President William Ruto has vowed to sanction nonperforming public servants without apology.

Ruto on Friday said his administration is reengineering performance management to measure results, not activity.

While challenging the public sector to ensure promotion at work is based on demonstrated results, never on mere longevity, Ruto said his administration is investing in human capital to transform the culture of service.

Ruto spoke at the inaugural National Productivity and Performance Conference at the Kenya School of Government in Nairobi, where he maintained that advancement must be a result of contribution.

“To entrench this culture across the public service, I have tasked the Public Service Commission to ensure that the values enshrined in Articles 10 and 232 of the Constitution become the living standard of every public office,” said Ruto, adding, “We will reward performers and innovators, and we will sanction nonperformance without apology.”

 According to the president, rewards will be directly tied to productivity while marrying fiscal discipline to productivity, so that every shilling collected from taxpayers generates maximum value.

“We will harness technology under a one-government data-driven approach. And we will build the governance and financing necessary to sustain delivery,” he said.

He said for too long, the public service had focused on the wrong metrics that counted hours at the desk instead of value at the door.

“We rewarded the officer who stayed late, not the office that delivered. We mistook motion for progress and presence for performance. That era ends here,” he said, adding, “From today, the public service of Kenya will reward results, not routine, impact, not attendance. We must stop measuring time spent and start measuring value created”.
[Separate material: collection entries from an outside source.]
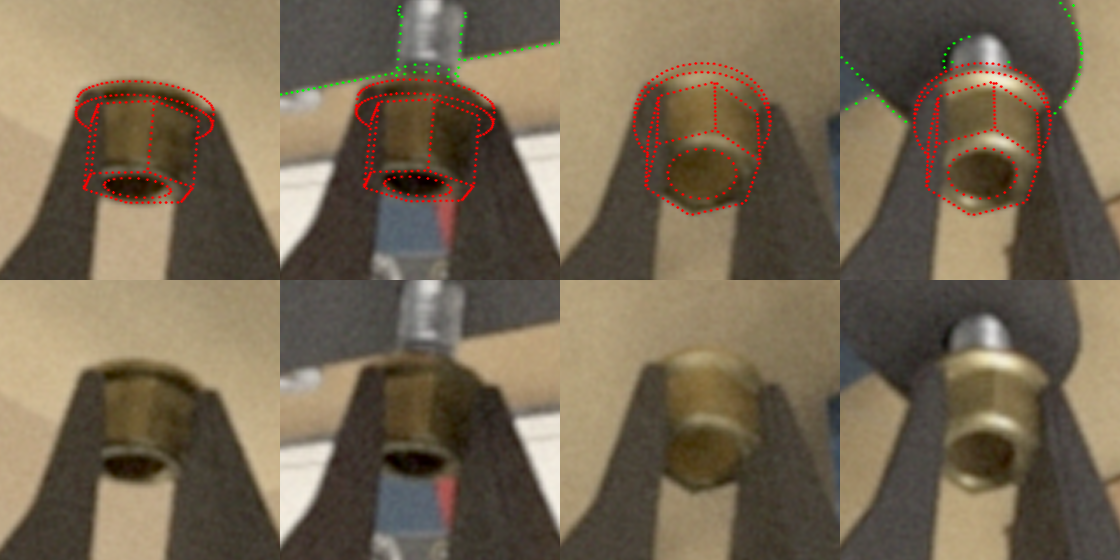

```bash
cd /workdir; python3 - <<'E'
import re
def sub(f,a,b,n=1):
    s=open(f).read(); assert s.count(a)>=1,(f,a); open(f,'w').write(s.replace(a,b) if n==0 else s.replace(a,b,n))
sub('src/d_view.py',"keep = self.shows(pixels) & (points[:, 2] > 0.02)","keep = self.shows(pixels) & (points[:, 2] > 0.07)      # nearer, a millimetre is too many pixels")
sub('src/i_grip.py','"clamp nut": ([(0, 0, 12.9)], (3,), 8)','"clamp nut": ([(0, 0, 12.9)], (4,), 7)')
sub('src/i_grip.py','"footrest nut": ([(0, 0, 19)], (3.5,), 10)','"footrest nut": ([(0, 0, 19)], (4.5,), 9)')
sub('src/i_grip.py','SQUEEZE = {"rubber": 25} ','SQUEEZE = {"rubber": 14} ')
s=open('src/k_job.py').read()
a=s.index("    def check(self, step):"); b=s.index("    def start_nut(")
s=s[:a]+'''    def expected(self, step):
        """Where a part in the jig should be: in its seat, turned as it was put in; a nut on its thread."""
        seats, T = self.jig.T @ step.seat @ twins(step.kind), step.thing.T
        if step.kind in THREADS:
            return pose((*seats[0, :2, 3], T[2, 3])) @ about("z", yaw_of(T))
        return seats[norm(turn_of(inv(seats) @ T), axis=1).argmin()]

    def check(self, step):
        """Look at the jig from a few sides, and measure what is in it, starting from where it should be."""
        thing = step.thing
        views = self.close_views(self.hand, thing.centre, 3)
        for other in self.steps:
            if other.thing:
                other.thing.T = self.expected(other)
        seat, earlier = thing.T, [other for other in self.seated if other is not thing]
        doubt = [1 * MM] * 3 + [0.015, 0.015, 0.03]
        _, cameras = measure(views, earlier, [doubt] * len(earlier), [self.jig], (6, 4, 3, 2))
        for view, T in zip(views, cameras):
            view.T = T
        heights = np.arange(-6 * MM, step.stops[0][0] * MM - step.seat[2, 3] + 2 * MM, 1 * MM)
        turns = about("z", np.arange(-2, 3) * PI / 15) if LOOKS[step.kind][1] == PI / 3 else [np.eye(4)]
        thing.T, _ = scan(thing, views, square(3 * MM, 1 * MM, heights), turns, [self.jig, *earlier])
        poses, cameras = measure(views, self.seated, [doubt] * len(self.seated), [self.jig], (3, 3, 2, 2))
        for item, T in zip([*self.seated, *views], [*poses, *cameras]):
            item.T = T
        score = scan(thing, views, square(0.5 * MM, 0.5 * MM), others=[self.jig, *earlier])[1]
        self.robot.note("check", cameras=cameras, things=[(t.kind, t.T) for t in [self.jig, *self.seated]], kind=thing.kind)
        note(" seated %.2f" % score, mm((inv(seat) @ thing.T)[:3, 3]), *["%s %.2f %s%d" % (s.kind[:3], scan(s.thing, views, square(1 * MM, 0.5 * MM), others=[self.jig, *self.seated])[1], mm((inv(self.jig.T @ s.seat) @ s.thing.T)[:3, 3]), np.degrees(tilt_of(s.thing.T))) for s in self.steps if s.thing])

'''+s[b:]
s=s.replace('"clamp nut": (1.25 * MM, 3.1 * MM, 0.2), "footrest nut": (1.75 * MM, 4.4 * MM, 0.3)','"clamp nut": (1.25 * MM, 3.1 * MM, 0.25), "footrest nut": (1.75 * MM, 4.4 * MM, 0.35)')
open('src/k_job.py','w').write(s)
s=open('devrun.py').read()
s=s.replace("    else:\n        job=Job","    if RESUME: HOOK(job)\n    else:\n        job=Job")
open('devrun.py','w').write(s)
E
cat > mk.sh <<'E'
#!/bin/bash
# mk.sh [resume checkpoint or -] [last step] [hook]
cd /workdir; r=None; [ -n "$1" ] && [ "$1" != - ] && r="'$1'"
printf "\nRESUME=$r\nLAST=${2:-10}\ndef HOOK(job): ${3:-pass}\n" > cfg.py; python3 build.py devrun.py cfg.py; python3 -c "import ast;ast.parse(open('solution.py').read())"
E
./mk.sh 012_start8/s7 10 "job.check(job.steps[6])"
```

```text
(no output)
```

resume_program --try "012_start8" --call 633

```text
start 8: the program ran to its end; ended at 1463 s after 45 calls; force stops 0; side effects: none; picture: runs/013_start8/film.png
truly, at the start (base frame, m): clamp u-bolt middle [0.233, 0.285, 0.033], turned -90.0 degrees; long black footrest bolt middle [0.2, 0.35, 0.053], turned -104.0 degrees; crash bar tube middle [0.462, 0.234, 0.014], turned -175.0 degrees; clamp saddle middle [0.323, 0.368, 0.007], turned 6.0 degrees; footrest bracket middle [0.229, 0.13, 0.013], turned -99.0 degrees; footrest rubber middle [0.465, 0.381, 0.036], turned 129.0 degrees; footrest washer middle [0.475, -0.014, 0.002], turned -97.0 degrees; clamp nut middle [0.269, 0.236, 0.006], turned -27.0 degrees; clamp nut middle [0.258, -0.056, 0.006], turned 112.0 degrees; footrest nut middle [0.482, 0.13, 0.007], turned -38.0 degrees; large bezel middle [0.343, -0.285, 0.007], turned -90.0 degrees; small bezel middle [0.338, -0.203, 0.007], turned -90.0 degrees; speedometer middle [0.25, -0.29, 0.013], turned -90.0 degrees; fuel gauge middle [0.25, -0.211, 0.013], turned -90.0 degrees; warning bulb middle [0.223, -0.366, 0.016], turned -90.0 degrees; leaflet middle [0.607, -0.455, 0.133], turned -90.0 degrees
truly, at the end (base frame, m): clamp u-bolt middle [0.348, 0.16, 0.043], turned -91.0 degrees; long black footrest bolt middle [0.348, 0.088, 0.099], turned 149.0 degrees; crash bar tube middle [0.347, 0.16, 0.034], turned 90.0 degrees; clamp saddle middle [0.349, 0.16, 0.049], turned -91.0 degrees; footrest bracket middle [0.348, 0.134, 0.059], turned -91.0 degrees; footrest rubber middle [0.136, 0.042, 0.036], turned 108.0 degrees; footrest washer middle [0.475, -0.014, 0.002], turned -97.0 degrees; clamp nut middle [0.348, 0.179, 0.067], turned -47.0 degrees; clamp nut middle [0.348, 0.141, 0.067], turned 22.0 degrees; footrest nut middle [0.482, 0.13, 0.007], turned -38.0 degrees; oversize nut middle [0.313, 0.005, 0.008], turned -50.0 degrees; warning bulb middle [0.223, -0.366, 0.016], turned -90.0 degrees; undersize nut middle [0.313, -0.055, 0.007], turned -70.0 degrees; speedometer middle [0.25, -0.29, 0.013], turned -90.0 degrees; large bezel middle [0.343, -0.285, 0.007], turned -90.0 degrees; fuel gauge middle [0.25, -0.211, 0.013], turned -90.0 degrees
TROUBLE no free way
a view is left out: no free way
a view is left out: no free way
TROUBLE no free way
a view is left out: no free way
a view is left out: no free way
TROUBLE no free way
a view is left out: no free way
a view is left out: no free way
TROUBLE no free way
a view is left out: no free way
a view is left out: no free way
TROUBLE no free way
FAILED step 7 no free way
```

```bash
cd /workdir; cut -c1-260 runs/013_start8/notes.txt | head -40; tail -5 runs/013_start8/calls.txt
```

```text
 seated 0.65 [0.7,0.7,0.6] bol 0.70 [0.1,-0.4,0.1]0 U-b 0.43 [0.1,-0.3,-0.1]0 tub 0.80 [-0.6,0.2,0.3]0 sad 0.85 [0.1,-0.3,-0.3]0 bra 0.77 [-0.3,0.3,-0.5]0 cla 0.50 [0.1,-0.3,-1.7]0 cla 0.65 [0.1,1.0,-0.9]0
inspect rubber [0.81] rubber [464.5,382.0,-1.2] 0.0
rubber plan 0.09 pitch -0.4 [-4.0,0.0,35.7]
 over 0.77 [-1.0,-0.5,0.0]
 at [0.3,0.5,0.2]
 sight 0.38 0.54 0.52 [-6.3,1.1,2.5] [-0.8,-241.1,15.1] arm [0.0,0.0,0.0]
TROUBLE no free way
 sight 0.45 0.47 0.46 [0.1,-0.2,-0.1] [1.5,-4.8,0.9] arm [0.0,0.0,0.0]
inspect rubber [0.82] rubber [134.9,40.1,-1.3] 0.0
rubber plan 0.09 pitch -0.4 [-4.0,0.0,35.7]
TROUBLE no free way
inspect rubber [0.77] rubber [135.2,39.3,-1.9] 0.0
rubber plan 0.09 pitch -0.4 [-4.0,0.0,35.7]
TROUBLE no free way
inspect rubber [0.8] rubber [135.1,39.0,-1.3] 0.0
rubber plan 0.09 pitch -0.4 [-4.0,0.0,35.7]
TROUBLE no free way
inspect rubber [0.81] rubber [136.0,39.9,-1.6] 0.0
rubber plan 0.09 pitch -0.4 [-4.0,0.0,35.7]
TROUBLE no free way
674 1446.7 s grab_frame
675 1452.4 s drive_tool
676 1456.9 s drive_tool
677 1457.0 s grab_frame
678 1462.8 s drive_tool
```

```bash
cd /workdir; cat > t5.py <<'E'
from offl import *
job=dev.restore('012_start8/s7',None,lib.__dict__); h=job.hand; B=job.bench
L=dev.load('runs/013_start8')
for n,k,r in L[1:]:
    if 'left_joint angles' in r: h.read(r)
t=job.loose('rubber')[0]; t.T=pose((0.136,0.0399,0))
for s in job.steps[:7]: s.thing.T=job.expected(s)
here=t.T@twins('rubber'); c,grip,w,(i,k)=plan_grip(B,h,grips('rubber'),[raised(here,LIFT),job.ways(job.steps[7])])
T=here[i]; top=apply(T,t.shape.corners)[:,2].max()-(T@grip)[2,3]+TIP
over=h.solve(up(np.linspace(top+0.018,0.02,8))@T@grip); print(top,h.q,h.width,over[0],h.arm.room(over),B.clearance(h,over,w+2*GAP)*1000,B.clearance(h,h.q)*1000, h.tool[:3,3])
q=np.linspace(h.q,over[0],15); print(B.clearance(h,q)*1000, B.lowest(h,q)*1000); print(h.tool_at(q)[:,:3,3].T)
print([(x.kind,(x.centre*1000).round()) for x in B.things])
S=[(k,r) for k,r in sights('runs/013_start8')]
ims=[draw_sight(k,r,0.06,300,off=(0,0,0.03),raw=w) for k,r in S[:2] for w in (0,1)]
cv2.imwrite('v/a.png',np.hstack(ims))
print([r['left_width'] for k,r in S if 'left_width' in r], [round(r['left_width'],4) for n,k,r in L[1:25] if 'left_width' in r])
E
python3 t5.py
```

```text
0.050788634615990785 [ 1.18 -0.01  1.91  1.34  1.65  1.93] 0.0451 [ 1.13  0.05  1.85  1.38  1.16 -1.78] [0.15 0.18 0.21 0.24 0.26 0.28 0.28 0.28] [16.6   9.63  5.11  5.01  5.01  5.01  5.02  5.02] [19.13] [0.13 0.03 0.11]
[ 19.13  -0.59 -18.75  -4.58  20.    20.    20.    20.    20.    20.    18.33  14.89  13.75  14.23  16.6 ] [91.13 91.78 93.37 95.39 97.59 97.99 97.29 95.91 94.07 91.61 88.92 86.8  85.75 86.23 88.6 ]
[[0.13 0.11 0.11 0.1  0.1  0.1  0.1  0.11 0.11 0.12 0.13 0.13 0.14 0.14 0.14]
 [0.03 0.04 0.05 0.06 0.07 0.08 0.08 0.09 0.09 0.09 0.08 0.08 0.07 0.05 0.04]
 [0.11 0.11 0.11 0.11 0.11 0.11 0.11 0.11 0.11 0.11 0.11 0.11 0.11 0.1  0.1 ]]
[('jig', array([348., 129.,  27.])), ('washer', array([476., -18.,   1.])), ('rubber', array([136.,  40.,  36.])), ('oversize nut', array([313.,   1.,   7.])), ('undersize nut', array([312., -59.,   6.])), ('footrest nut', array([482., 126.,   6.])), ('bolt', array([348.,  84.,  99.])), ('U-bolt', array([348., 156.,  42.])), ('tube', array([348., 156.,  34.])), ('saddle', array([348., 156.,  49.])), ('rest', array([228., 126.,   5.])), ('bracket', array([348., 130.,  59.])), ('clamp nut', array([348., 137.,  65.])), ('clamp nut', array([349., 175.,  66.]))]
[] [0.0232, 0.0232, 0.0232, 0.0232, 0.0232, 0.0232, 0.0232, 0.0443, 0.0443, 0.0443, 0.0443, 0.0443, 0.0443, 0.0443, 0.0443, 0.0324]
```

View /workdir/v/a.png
According to the president, what matters is not how long a public servant sits at a desk, but how much difference that public servant makes in the life of a citizen.

“We meet at a defining moment. We are advancing the Bottom-Up Economic Transformation Agenda in a challenging period, characterised by fiscal constraints, rising expectations, rapid technological change, and fierce global competition,” he said.

Ruto said his administration is committed to ensuring it builds a workforce equipped with the skills, knowledge, and adaptability required for the jobs of tomorrow.

“Equally important, those already in employment must have opportunities for continuous reskilling and upskilling to remain competitive in a rapidly changing world. We must restore merit to the heart of public service,” he said.

While highlighting how Artificial intelligence, automation, and data are rewriting how value is created within public sectors, Ruto said Kenya will not be a spectator in that space.

“Technology will be our multiplier, we will invest in digital infrastructure and a leaner, faster citizen-centred service to accelerate performance,” he said.

Ruto dispelled fears that the said technology would be meant to replace human capital.

“Technology serves people; it does not replace them. That is why we will embed Kaizen - the discipline of continuous improvement - at every level, built on a singular question: How can we do better today than we did yesterday? He posed.